Marthinus van Staden is Associate Professor at the Wits University School of Law, where he teaches Jurisprudence and Labour Law. He obtained his doctorate in Labour Law from the University of Pretoria in 2018.

The Labour Court has found that Eskom’s not shortlisting a white candidate did not qualify as an affirmative action measure under the Employment Equity Act.

In his iconic “I am an African” speech, Thabo Mbeki eloquently captured the essence of African identity, transcending the boundaries of race, ethnicity, and nationality.

He proclaimed, “I am an African. I owe my being to the hills and the valleys, the mountains and the glades, the rivers, the deserts, the trees, the flowers, the seas and the ever-changing seasons that define the face of our native land,”

This powerful statement reminds us that our connection to the land, shared history, and common destiny as Africans shape our identity. It is through this lens that we must examine the recent case of Solidarity obo Erasmus v Eskom Holdings SOC Ltd, where issues of discrimination, affirmative action, and the quest for equality in the workplace came to the fore.

In the case, the employee (“Erasmus”) had been employed by Eskom since 1988, where he rose through several positions. As a designated employer under the Employment Equity Act 55 of 1998 (EEA), Eskom implemented employment equity plans for each division, including an advertised senior vacant post. Erasmus applied for this position.

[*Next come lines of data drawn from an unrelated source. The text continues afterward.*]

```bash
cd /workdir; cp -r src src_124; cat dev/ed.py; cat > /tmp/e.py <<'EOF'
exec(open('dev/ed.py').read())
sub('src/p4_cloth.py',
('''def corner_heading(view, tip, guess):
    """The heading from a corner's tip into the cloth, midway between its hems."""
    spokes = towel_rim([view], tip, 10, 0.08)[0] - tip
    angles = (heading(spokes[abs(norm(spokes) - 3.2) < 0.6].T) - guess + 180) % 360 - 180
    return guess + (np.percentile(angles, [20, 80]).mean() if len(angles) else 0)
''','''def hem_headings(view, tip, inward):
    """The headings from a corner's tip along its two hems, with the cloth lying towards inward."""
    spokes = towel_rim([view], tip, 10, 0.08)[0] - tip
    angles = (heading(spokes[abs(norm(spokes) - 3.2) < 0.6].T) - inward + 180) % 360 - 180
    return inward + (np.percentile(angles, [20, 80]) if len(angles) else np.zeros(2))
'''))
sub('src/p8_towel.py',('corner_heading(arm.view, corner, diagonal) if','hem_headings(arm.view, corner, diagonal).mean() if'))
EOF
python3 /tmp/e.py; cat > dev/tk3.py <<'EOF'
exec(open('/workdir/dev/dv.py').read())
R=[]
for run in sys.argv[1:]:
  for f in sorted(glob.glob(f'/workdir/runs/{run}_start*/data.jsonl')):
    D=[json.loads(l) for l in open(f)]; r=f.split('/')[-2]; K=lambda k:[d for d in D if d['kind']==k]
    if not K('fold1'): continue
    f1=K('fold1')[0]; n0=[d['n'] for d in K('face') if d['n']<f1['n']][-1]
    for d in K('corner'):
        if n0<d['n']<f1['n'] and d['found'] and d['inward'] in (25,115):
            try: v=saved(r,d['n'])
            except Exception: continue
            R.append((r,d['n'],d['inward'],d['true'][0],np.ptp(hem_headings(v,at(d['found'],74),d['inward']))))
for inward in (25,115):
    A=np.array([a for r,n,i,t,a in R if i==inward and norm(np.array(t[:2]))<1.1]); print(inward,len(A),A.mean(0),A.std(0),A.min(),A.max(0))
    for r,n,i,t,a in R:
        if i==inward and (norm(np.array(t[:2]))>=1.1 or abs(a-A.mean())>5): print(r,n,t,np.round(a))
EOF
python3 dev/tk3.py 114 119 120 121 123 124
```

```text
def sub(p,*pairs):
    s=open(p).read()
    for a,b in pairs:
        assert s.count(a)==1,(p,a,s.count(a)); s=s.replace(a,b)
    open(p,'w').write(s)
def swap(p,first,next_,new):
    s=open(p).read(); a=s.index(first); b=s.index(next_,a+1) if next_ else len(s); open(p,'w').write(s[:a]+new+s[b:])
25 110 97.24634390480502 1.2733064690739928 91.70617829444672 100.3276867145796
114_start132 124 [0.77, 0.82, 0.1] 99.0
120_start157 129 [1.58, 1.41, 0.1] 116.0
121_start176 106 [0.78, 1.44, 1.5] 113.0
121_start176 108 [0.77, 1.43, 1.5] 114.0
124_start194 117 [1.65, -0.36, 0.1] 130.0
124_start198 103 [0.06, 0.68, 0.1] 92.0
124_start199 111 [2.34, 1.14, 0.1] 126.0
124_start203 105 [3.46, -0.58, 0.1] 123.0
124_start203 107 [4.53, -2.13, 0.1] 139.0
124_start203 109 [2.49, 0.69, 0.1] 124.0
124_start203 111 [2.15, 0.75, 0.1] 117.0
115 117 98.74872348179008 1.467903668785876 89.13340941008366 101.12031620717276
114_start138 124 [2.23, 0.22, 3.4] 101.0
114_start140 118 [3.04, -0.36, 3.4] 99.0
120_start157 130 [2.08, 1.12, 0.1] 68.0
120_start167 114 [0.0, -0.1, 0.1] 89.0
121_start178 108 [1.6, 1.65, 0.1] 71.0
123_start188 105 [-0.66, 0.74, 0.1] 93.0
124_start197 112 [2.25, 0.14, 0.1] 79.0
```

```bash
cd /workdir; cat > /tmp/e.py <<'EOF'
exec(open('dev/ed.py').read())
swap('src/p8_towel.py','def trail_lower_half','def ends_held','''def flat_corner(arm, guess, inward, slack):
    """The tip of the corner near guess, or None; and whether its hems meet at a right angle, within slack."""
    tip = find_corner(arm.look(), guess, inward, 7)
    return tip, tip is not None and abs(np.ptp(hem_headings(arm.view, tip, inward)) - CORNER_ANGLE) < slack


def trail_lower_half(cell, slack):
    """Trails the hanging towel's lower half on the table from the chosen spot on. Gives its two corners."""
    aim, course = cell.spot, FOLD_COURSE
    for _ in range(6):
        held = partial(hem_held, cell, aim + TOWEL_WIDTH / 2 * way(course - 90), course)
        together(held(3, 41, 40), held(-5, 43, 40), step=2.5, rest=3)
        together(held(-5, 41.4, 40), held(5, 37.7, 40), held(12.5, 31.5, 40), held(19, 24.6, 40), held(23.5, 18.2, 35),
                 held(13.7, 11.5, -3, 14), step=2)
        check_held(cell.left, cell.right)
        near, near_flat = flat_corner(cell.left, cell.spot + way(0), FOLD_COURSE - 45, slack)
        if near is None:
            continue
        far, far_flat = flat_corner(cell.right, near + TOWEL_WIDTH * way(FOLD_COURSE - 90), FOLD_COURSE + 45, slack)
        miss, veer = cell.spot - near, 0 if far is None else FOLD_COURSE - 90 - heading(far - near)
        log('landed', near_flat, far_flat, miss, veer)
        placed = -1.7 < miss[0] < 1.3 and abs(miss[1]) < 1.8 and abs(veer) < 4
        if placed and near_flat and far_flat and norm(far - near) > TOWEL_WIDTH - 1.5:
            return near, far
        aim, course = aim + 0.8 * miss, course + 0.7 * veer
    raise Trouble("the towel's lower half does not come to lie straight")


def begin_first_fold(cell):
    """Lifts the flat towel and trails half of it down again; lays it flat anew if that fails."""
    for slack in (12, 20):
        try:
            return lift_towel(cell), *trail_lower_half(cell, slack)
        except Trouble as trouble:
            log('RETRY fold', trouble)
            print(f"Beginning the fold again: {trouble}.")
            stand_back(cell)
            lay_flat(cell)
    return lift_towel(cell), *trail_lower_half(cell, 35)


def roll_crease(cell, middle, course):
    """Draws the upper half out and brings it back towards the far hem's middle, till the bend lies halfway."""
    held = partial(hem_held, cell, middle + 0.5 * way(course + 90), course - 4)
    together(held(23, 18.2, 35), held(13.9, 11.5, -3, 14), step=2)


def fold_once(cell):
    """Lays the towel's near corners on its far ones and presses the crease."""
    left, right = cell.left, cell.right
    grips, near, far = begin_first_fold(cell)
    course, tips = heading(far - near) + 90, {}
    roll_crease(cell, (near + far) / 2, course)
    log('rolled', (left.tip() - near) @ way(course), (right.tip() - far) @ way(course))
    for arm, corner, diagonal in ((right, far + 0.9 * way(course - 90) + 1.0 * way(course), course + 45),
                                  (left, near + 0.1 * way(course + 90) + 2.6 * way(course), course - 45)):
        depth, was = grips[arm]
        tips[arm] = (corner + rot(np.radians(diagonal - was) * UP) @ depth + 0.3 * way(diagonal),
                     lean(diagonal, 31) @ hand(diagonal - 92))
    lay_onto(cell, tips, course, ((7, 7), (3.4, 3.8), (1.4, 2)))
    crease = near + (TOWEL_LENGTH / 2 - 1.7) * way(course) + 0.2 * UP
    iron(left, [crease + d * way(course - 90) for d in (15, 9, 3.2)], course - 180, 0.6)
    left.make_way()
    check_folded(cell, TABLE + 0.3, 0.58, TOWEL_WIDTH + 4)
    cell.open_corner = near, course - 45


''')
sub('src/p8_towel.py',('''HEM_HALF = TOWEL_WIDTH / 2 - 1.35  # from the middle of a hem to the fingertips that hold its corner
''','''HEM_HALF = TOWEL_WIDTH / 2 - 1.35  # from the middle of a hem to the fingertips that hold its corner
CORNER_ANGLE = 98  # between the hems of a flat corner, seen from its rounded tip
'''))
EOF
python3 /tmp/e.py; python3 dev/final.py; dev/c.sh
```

During the recruitment process, Eskom’s practice was to shortlist only candidates from under-represented groups based on the company’s employment equity requirements. For this post, the employment equity manager indicated that African males or females of all races should be considered.

The employee was shortlisted and interviewed for the position. However, it later came to light that he was shortlisted because he had described himself as “African” in his application despite being a white male. If he had identified himself as a white male, he would not have been shortlisted due to Eskom’s practice of excluding over-represented groups, such as white males, from the shortlisting process.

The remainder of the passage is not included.